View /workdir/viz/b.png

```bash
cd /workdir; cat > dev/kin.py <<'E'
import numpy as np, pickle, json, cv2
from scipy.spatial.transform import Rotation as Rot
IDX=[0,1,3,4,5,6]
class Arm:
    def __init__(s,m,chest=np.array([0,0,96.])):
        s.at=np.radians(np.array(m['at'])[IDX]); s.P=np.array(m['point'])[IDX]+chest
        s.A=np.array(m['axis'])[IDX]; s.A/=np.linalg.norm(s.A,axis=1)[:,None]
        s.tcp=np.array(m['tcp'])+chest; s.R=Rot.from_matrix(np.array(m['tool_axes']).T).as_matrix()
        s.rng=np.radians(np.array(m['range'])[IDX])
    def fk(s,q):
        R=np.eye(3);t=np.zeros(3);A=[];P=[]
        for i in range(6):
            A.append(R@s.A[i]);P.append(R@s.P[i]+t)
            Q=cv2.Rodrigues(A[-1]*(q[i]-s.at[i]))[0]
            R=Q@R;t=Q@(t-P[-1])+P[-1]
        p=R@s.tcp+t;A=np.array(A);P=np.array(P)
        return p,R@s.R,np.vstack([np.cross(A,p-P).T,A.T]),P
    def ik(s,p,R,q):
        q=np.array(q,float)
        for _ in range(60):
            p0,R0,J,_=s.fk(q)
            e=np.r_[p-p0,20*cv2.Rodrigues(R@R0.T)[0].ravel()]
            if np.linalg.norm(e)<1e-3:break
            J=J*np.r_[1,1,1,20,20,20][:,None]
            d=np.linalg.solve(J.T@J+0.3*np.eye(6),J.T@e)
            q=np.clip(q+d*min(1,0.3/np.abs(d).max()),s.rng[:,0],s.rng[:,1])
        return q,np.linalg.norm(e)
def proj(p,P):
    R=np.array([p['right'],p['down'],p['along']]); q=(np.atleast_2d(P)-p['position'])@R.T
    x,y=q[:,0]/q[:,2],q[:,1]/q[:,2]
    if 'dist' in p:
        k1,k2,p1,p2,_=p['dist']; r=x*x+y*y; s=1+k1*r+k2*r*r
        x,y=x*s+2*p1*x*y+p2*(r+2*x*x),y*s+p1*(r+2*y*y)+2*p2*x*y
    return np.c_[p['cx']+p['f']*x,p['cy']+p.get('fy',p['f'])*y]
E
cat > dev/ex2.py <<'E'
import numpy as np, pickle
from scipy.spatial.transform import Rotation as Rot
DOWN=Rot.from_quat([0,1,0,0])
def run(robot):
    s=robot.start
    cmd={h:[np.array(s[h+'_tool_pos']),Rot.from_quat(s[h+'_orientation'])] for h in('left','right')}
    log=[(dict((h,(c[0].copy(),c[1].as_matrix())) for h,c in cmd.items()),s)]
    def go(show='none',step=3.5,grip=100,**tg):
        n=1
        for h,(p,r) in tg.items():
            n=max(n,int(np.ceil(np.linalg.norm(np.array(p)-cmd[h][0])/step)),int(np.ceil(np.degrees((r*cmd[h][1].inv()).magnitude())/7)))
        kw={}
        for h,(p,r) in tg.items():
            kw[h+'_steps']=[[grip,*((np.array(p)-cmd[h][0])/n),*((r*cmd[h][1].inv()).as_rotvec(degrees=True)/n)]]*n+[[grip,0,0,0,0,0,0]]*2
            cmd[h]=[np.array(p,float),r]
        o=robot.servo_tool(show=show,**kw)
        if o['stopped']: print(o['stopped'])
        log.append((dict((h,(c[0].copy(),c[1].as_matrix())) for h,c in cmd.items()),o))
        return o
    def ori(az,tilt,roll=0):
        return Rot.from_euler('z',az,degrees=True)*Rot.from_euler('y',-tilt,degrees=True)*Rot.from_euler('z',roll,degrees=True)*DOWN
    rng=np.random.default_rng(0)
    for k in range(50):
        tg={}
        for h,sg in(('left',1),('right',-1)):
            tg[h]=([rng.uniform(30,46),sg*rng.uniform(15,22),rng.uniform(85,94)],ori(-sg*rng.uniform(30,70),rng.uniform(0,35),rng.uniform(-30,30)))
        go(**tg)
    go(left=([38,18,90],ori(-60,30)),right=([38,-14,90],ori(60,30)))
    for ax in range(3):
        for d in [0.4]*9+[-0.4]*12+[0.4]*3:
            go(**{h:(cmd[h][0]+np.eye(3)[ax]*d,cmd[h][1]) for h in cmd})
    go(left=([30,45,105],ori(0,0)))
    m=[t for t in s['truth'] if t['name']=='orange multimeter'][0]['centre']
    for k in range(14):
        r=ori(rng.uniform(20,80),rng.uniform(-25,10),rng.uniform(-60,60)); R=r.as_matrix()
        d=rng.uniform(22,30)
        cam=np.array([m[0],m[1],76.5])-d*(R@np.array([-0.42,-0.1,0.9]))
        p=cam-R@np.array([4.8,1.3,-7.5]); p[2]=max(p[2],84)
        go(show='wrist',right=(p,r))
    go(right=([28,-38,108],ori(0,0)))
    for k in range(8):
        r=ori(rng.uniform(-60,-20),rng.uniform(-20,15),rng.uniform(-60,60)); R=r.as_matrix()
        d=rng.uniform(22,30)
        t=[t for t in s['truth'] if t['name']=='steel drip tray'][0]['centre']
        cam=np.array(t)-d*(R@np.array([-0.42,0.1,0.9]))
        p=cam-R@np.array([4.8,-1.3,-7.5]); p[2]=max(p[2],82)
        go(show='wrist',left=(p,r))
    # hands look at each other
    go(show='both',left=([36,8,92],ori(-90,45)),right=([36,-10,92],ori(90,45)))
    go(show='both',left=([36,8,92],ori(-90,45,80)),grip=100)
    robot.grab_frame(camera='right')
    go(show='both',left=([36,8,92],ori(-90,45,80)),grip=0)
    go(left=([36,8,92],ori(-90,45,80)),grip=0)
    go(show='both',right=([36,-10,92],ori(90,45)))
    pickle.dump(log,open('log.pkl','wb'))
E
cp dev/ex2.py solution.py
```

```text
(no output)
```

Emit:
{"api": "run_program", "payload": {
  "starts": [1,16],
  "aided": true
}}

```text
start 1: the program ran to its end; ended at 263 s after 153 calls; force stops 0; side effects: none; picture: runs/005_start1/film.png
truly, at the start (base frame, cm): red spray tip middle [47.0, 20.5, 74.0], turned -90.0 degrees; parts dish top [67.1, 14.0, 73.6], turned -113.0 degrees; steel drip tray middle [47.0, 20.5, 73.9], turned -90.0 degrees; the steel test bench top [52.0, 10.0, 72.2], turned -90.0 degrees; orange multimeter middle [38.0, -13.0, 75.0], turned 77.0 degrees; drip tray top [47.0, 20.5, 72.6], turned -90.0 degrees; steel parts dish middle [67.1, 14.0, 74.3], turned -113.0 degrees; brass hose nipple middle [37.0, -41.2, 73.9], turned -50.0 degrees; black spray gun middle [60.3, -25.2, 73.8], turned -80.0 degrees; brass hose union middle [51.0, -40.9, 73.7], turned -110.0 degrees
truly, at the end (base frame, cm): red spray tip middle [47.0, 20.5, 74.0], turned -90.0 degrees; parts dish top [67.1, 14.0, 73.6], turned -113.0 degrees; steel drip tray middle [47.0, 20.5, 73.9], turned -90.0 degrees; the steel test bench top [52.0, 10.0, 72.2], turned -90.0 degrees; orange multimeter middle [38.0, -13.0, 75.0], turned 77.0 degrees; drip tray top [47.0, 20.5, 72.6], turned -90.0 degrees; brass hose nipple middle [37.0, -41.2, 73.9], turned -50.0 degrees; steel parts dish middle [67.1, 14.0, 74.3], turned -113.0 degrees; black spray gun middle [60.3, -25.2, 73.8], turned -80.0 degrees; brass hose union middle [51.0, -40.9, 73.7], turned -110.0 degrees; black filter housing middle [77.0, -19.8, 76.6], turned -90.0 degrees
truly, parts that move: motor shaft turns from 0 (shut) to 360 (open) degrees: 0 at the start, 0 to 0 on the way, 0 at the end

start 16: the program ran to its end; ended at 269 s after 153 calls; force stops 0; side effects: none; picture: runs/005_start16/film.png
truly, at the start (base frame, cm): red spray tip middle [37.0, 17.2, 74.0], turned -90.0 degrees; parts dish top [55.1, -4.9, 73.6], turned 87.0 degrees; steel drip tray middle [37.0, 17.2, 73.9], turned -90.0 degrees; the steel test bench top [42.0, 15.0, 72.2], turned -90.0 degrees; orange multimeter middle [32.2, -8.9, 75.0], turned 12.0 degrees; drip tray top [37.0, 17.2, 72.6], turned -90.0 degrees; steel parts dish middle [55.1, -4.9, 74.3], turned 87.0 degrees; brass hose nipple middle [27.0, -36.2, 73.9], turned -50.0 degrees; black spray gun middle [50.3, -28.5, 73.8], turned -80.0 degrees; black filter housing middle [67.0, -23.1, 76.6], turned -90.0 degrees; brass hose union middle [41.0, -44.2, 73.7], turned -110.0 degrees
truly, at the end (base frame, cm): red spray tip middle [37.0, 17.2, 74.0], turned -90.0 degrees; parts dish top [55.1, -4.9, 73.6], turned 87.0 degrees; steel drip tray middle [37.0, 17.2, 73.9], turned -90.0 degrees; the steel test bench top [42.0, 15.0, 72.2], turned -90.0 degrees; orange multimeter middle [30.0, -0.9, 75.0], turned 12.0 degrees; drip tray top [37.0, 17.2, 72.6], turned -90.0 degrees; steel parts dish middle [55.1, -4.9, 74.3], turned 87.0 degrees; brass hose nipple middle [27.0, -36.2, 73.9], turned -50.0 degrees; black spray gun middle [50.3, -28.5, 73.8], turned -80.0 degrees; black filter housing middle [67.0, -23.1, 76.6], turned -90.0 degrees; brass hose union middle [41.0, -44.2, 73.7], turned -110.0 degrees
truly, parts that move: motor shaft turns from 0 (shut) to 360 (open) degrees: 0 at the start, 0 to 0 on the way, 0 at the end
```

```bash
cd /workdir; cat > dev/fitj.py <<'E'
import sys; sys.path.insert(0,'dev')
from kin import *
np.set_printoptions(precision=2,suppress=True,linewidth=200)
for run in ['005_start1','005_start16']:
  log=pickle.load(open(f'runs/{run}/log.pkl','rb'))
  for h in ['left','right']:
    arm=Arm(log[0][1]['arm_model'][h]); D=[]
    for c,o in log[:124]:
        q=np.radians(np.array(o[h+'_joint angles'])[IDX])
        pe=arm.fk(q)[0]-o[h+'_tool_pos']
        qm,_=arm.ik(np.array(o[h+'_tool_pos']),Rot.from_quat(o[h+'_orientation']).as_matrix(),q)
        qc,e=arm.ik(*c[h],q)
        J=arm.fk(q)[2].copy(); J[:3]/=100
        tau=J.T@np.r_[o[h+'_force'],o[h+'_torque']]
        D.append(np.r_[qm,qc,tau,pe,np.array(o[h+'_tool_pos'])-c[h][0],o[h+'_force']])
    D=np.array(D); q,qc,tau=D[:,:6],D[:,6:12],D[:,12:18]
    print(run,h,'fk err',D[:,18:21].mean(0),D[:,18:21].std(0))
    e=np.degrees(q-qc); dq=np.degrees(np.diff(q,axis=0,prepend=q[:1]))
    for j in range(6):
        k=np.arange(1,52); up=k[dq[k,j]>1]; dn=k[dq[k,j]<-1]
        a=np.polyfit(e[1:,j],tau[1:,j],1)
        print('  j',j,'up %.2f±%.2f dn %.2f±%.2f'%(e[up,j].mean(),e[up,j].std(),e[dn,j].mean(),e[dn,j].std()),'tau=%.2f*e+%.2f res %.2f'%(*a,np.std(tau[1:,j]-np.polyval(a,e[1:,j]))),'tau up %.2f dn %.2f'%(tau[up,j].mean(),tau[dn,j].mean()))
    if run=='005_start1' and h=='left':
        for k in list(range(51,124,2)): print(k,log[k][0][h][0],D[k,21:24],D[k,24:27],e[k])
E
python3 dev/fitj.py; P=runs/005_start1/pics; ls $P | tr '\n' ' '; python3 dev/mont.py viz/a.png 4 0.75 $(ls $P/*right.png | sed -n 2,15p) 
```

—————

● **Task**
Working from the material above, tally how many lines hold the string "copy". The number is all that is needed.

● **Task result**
3